Sim, toda generalização é burra. Não são todos os brasileiros, eu sei, mas há sim uma parcela generosa deles que ama odiar. Que sente prazer em linchar o outro, verbalmente, virtualmente, ou — ainda mais difícil de compreender — fisicamente. Uma parcela que ostenta um taco de beisebol como um troféu. E que reúne forças físicas para descarregar o ódio em cima de alguém (que ele julga ser) menos merecedor de respeito do que ele.
Qual a razão de tamanho ódio? Difícil apontar assim, de pronto.
Alguns dirão que o mundo se tornou violento demais nas últimas décadas. Mas como, então, explicar as arenas do Coliseu lotadas a partir de lutas mortais entre animais e gladiadores? Batíamos palmas enquanto alguém sangrava. E o que dizer do ano em que milhares foram às ruas debochar e pedir que um homem que pregava o amor fosse crucificado em praça pública? Amor ao próximo? Francamente. Crucifica-o!
Equivocado também seria dizer que é um sentimento exclusivo tupiniquim. Foi na terra da liberdade que um policial pressionou, recentemente, o joelho sobre o pescoço de alguém que suplicava: "eu não consigo respirar". O ódio cega e, neste caso, também não permitiu ouvir.
Falo de ódio com o intuito de tentar minimamente entender o que leva três a quatro pessoas descarregarem chutes, socos, e um pedaço de pau sobre o jovem congolês que somente buscava reivindicar a remuneração à qual teria direito, em troca de seu trabalho em um quiosque que leva o nome de Tropicália. Que tipo de coisa passa na cabeça de um ser capaz de fazê-lo se sentir autorizado a espancar alguém até a morte em plena luz do dia, à beira do mar do Rio de Janeiro?

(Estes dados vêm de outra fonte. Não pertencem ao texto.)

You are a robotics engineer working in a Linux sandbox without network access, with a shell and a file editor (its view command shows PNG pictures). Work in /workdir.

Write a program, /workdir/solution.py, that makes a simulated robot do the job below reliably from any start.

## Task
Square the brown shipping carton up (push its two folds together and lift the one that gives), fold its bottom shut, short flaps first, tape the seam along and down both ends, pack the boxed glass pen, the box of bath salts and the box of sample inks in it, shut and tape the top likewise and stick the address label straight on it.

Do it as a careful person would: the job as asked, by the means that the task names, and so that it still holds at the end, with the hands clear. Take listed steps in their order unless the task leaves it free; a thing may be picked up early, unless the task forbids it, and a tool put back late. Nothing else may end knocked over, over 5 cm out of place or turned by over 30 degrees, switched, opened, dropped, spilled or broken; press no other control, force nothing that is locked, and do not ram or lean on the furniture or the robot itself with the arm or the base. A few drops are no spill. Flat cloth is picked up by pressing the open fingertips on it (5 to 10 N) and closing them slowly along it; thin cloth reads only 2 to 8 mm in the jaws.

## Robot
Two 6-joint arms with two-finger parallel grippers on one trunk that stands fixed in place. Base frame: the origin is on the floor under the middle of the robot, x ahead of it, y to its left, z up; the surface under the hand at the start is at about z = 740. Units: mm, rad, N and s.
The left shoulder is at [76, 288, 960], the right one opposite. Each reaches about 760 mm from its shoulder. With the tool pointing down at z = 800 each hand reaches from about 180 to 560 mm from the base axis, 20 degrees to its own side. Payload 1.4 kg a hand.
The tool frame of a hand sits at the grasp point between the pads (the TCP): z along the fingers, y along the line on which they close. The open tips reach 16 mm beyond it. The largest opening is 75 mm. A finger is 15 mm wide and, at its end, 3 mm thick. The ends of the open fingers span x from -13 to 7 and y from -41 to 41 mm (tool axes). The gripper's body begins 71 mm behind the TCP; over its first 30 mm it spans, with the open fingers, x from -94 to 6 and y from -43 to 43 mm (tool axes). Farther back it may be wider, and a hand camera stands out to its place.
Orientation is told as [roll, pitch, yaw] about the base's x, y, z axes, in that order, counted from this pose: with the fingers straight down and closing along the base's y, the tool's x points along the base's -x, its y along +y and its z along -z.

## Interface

Normalizamos a lógica da barbárie a ponto de o corpo ter permanecido estirado no chão enquanto o quiosque funcionava tranquilamente. Haverá justiça para Moïse, o congolês brutalmente assassinado na Barra da Tijuca?
Num mundo utópico, os responsáveis seriam exemplarmente punidos e a família de Moïse seria minimamente reparada pelo poder público, diante de uma dor dilacerante, narrada pelo tio nesta quarta-feira (2) à Rádio Gaúcha.
No Brasil de 2022, os verdadeiros responsáveis provavelmente não pagarão pelo que fizeram, morrerão muitos mais inocentes vítimas de violência (e quando muito haverá identificação dos autores) e haverá quem diga que imigrantes não merecem respeito, afinal "vocês deveriam estar preocupados é com os brasileiros" (sic).